People will benefit too as advertising is about to get so much more personalized and targeted. In an AI-driven world, you will no longer have to make brand decisions or be bombarded with ads for irrelevant products. Our VPAs will only inform us of promotions on products we’re already researching, and particularly for brands and personal specifications in which we have indicated an interest. Our assistants will screen and let the relevant messages through, based on what they have learned about us. Therefore, advertisers will not only have to influence consumers directly, but also their VPAs, using native algorithm-driven messaging and a biddable ad model. Our dominant purchase behavior will eventually impact all product categories, as we enter a phase of preemptive marketing. Individuals will be algorithmically identified as high potentials based on behavior patterns. The role of classic mass brand communications will be to cut-through to people by inducing sentiments and evoking conversations that can ultimately influence our VPAs’ ever-changing algorithms.

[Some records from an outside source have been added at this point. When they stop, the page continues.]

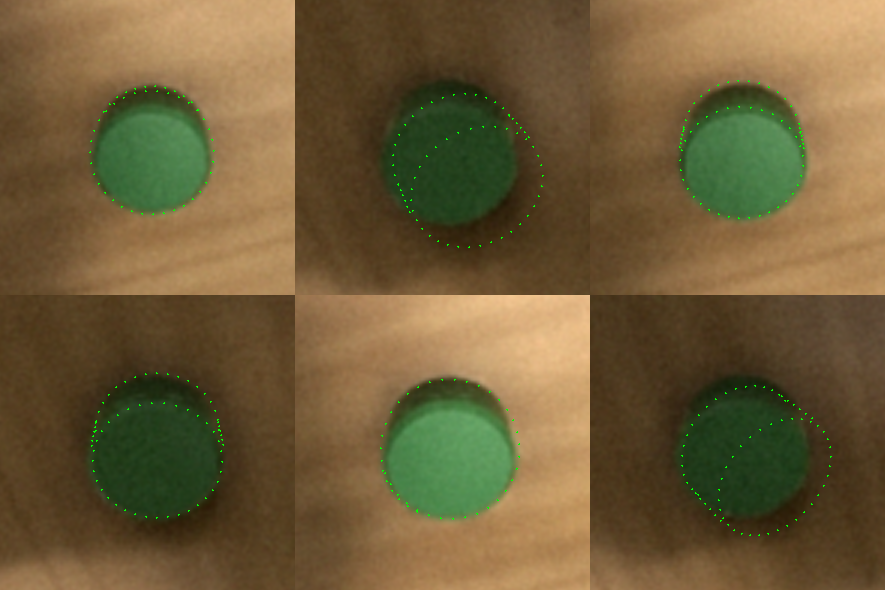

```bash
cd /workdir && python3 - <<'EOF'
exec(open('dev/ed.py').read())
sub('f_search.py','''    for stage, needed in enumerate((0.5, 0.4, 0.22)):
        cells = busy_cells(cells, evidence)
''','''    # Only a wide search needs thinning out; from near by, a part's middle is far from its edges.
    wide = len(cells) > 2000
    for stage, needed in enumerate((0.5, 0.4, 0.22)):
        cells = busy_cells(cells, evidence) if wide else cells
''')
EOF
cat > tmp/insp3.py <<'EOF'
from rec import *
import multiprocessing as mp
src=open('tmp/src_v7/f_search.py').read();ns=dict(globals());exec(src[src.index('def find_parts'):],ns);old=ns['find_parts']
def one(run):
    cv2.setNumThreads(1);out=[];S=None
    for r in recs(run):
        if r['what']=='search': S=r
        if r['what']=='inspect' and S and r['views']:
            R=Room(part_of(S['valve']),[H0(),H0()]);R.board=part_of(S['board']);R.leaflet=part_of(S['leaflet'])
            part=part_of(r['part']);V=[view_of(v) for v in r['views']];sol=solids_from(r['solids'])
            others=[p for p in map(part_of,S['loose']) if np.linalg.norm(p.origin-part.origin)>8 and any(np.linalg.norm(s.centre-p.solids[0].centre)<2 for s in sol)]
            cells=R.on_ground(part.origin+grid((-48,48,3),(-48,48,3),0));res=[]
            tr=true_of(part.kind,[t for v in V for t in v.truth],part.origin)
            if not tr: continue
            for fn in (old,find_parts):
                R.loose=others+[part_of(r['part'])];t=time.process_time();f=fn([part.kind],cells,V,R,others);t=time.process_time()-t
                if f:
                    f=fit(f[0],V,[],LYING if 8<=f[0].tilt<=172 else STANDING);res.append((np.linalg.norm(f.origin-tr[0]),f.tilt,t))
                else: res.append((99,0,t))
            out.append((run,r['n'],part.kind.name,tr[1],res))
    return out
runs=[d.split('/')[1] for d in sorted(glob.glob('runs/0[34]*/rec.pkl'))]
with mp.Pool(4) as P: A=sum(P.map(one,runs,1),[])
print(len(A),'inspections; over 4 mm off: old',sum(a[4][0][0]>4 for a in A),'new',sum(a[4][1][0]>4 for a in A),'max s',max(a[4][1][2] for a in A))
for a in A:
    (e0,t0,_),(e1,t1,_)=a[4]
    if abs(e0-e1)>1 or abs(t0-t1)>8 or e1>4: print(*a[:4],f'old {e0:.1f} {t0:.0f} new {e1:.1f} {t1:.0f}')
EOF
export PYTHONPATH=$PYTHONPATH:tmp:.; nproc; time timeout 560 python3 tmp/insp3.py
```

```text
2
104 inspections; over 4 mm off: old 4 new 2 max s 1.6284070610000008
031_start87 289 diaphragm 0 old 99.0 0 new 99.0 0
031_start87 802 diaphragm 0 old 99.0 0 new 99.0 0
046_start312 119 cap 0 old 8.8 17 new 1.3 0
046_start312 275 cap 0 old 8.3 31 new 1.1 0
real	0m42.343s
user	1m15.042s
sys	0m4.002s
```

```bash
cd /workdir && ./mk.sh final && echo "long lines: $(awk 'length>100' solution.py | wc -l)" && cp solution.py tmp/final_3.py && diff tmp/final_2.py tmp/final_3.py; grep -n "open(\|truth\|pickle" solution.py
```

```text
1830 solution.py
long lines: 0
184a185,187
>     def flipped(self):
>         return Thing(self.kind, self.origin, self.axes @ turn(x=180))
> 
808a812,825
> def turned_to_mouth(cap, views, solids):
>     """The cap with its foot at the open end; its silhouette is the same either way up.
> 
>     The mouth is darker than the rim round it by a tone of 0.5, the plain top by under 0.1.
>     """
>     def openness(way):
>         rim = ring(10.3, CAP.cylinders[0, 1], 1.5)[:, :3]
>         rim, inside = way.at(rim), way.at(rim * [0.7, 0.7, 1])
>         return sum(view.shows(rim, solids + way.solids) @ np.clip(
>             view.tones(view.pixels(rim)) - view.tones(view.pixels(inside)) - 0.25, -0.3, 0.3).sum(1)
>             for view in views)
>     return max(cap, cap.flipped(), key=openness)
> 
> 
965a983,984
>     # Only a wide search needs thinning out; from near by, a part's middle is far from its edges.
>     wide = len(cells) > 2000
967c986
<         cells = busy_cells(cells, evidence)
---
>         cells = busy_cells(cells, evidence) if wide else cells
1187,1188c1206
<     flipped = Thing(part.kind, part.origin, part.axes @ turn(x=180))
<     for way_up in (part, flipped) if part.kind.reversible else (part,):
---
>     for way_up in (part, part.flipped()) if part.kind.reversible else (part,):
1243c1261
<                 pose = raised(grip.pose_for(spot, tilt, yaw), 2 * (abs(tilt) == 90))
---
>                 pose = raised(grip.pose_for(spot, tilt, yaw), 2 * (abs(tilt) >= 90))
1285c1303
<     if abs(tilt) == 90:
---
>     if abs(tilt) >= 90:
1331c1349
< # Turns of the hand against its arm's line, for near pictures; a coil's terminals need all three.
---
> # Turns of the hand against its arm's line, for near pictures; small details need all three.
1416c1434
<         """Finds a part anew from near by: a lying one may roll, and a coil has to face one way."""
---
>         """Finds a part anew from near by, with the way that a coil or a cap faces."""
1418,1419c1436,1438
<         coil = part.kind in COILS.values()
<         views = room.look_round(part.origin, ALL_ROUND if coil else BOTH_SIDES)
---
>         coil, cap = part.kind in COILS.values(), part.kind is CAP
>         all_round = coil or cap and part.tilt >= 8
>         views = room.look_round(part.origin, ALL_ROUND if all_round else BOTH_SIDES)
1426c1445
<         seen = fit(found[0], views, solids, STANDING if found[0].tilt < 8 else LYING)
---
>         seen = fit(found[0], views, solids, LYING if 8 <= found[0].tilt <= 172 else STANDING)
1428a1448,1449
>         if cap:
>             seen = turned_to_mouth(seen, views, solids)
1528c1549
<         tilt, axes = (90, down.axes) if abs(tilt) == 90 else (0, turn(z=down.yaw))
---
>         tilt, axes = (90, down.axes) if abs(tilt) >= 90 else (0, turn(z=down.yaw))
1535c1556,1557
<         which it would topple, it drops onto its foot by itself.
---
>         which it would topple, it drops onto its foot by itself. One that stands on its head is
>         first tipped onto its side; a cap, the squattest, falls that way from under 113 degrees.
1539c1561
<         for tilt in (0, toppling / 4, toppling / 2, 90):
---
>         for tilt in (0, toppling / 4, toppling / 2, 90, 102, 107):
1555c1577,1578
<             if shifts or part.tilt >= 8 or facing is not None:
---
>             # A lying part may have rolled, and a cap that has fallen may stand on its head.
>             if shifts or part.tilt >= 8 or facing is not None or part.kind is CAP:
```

Marketers will have to embrace platforms that scour through consumers’ conversations and transact with them in order to place their products in consumers’ lives. As Sir Tim Berners-Lee stated at PHD’s Cannes seminar this year, businesses will need to contribute raw data to the “tagged-up” world in order to compete for the attention of sentient machines making purchases on consumers’ behalf. This is, after all, what will provide the paychecks for VPAs, which will serve ads natively to consumers in exchange for providing their services for free. And these tasks fall in line with the larger purpose of AI – to free us from the clutter of information and allow us to focus more on the constructive elements of our jobs and lives.

Can you imagine what we humans will be able to achieve when we no longer drown in mundane tasks that AI will handle on our behalf? What role will brands be able to play in this new lifestyle? Rather than a doomsday scenario, this is a future worth looking forward to.